Okay- a friend of friend is having a baby and I'm friends with her on Facebook. She planned to breastfeed her new baby so I offered a few weeks before the baby's arrival that if she needed support/advice/had questions that she could get a hold of me and that I was training for this. Well she messaged me a few days ago. She addressed me in what I intrepreted as rude, and I brushed it off.

Anyway, she explained that baby had a good latch but she had sore nipples and they were chapped/cracked. She said it was only painful in the beginning. I basically explained to her that in the first few weeks (baby is 1.5 weeks) that is mostly normal and to keep applying lanolin after each feeding and use cotton pads instead of disposable. I also gave her some advice to keep switching sides to prevent engorment and to to break the latch with finger if you need to unlatch baby instead of pulling away. I also said to put some of her milk on her cracks to help prevent infection. I thought this would be good advice, but as I am in the beginning of training, I was mostly speaking from experience but also used my training manuals for reference. 
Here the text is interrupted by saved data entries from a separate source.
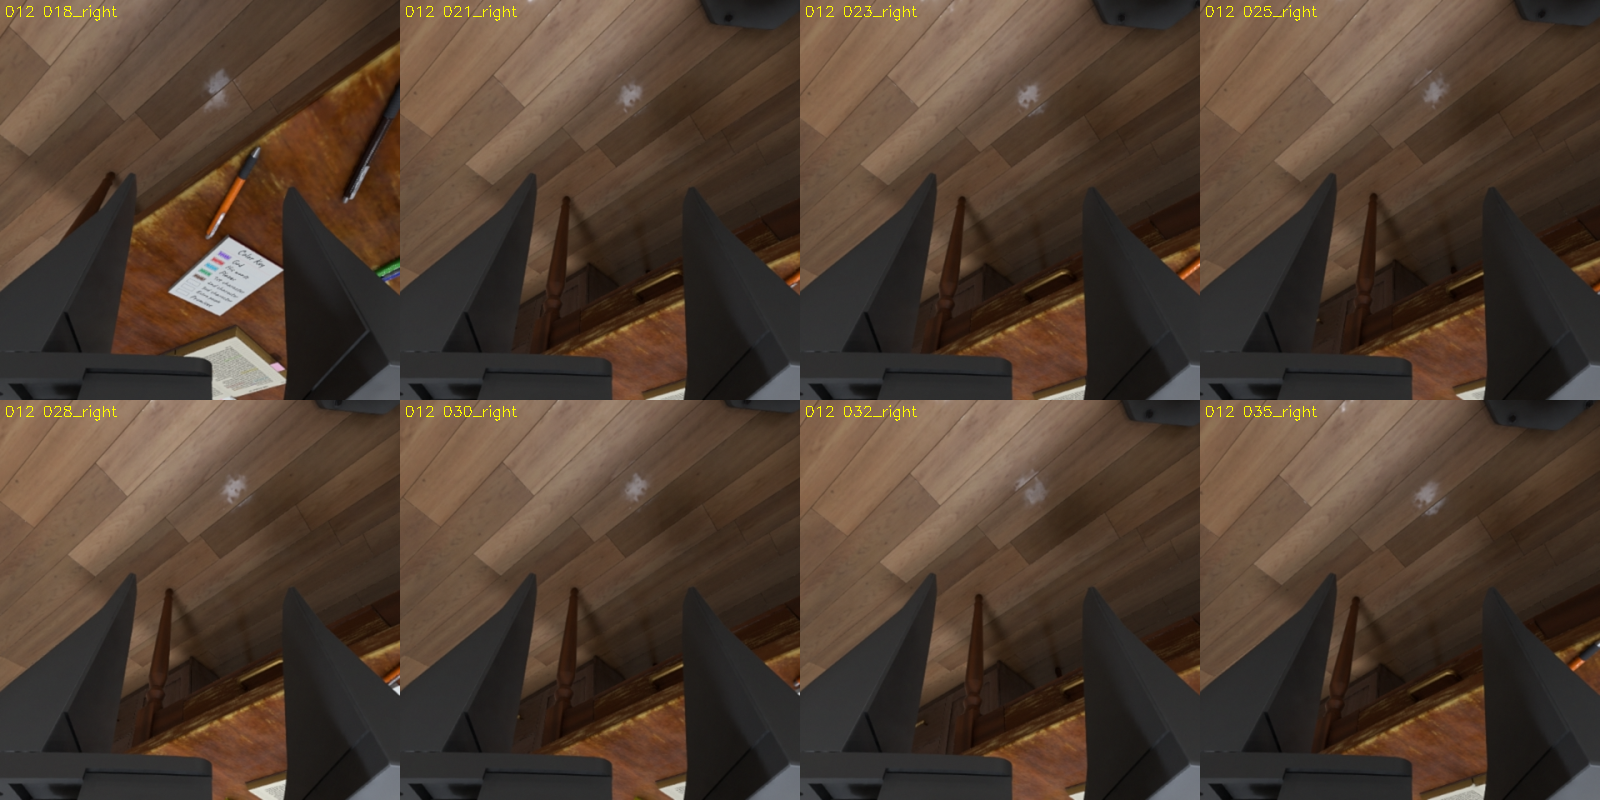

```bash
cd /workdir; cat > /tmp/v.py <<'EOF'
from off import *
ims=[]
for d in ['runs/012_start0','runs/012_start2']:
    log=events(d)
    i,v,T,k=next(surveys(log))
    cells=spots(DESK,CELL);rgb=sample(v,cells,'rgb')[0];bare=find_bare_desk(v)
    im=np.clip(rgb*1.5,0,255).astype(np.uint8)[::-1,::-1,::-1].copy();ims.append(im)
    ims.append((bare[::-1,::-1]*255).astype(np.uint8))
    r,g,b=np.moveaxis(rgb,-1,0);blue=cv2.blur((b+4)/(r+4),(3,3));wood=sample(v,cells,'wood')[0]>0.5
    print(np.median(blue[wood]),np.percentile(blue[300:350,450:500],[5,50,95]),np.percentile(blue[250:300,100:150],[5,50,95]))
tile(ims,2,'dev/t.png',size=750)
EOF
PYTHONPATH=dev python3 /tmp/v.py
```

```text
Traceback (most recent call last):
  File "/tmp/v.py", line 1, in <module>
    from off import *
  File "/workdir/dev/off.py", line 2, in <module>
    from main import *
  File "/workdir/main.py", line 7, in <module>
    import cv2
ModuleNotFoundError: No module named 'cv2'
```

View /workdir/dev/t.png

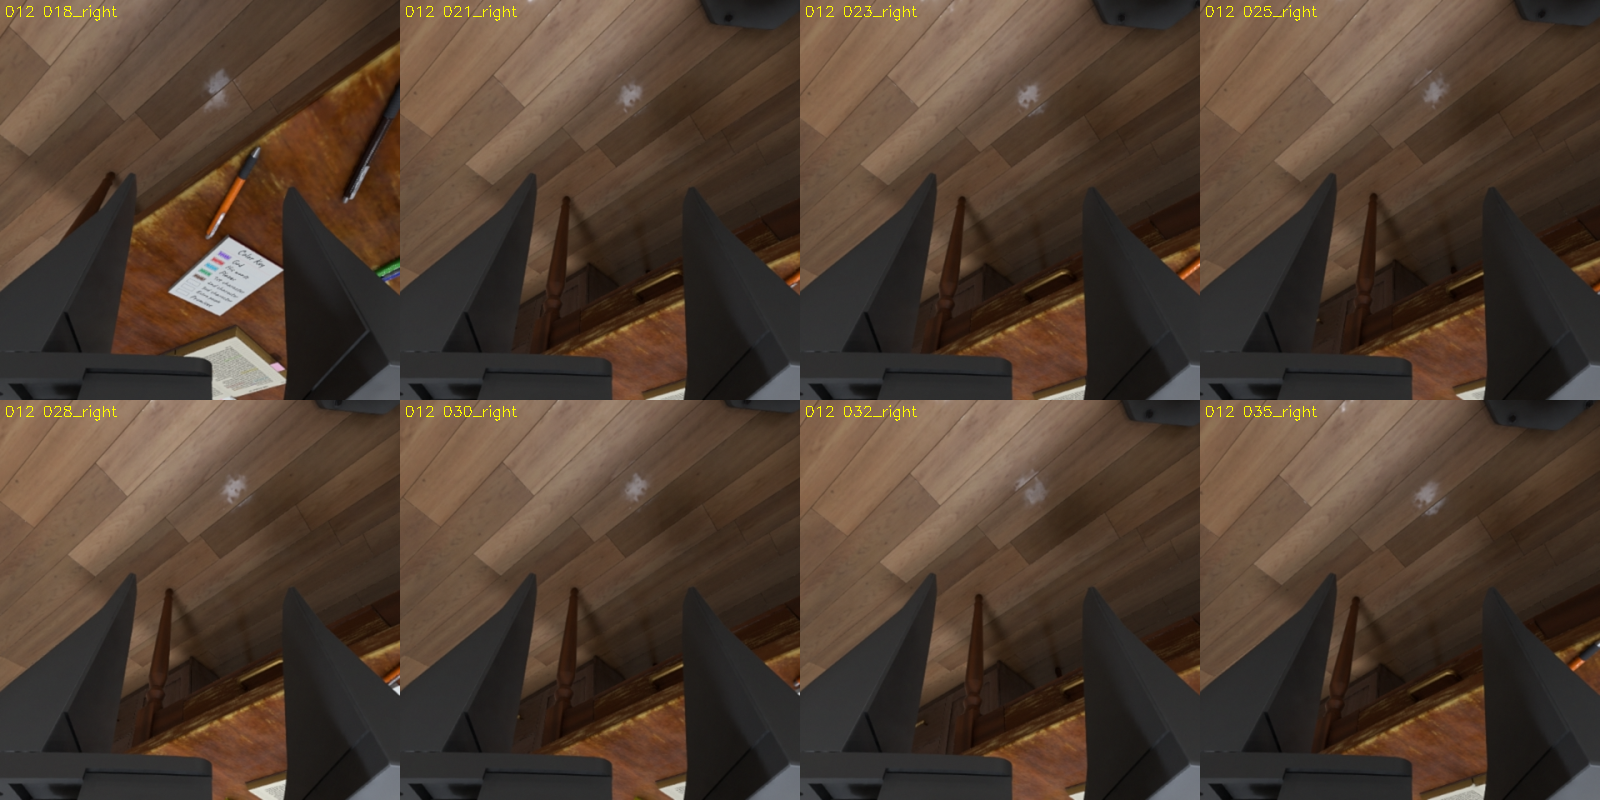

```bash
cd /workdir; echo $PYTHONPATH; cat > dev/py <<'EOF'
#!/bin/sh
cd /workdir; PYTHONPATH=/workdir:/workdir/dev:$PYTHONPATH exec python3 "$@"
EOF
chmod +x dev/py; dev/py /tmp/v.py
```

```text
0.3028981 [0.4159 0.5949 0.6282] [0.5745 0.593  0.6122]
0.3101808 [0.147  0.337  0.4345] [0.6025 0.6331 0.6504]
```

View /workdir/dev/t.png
Well I just get on Facebook and this is her status "lactation consultants are a joke! they literally are just broken records that say the same useless crap over and over! jus saying".

This made me feel horrible, but asked a few people who have a lot of experience with breastfeeding and they told me that I gave great advice. 

I am torn right now, because I want their breastfeeding relationship to be successful but at the same time, I don't want to waste my time helping someone if they are going to be rude. How would you handle this? Should I follow up with her and make sure everything is going alright and ignore this?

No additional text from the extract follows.